Они садятся за трапезу с одиноким стариком. Когда-то давно его столовая была полным-полна гостей, только за этим столом — единственным на всю разделенную островную округу — регулярно собирались вместе индейцы и евреи, чтобы вкусно поесть, мирно посидеть бок о бок. Пили калифорнийское вино, разглагольствовали, подстрекаемые радушным хозяином. Неразговорчивые типы, темные личности, загадочные секретные агенты или лоббисты из Вашингтона вперемежку с резчиками тотемов, заядлыми шахматистами, индейцами-рыболовами. Герц благодушно принимал беззлобные подначивания от миссис Пульман, словно отъявленный старый головорез, безропотно устроившийся под каблуком у супружницы. Почему-то это придавало ему солидности.
— Я тут сделал пару-тройку звонков, — говорит Герц после того, как истекли долгие минуты глубочайшей шахматной сосредоточенности на еде. — Сразу, как вы позвонили, что приедете.
— Пару-тройку? — переспрашивает Берко. — Да неужто?
— Вот именно.
Герц изображает некое подобие улыбки, приподнимая верхнюю губу с правой стороны, обнажив на полсекунды желтый резец. Как будто кто-то подцепил его губу на невидимый рыболовный крючок и резко дернул за леску.
— По моим сведениям, ты крепко вляпался, Мейерле, — произносит он. — Нарушение профессиональной этики, сомнительное поведение. Потеря значка и пистолета.
Кем бы ни был дядя Герц, но сорок лет он отдал кадровой службе в органах правопорядка, сорок лет он проносил удостоверение федерала в бумажнике. Он особо не нажимает, но в его голосе безошибочно чувствуется упрек. Он поворачивается к сыну.
— А где твои мозги, я вообще не понимаю, — говорит он. — Два месяца до падения в пропасть. Двое деток, и третий, мазел тов и кайнахора, на подходе.

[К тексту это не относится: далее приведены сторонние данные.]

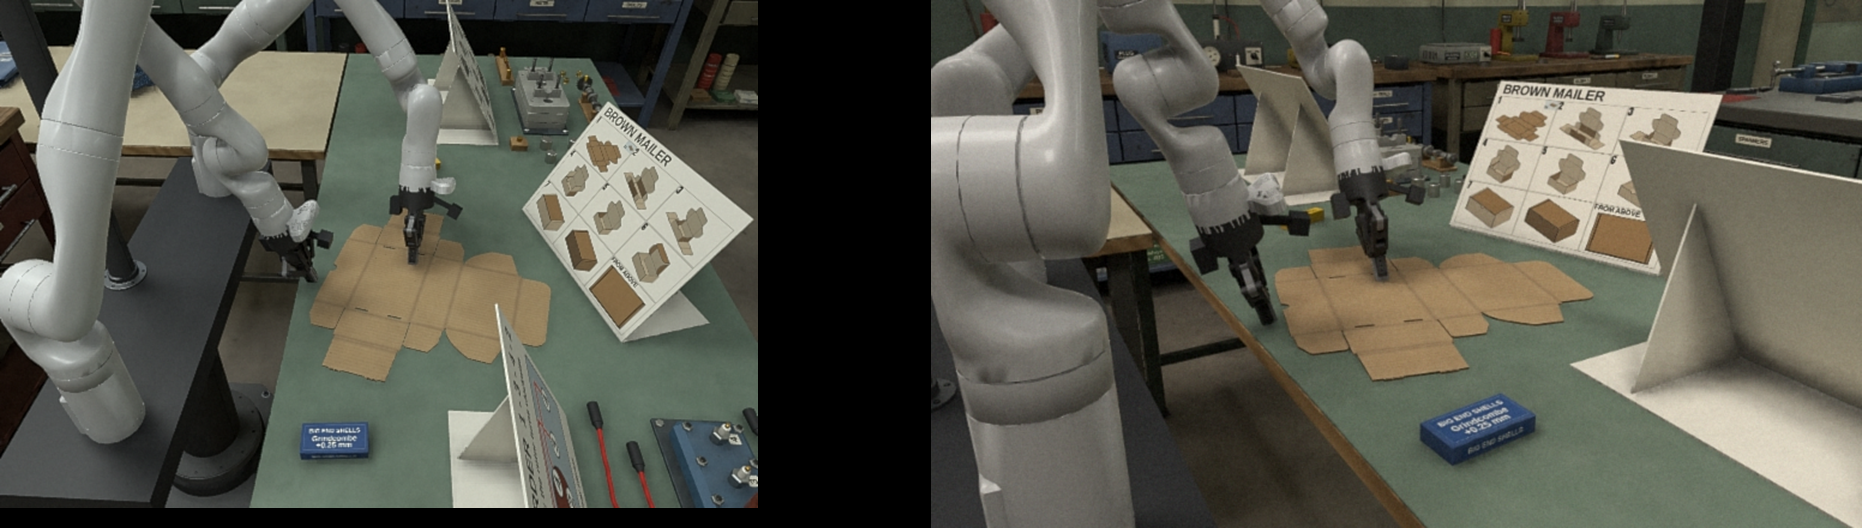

Берко и не думает спросить, как папаша проведал о беременности Эстер-Малке, нечего потакать стариковскому тщеславию. Он только кивает и налегает на фрикадельки. Очень уж они замечательные, эти фрикадельки, сочные, с розмарином, с дымком.
— Твоя правда, — соглашается Берко. — Чистое безумие. И я не могу сказать, что люблю этого бугая — глянь на него: ни пистолета, ни значка, пристает к людям, носится по лесам с отмороженным задом — или забочусь о нем больше, чем о своей жене и детях, потому что это не так. Или что я вижу смысл в том, чтобы рисковать их будущим из-за него, потому что смысла я не вижу. — Он задумчиво созерцает миску с фрикадельками, и утроба его издает утомленный, чисто еврейский звук — полуотрыжку-полустон. — Но, к слову о пропасти, не хотелось бы мне стоять на ее краю без Мейера.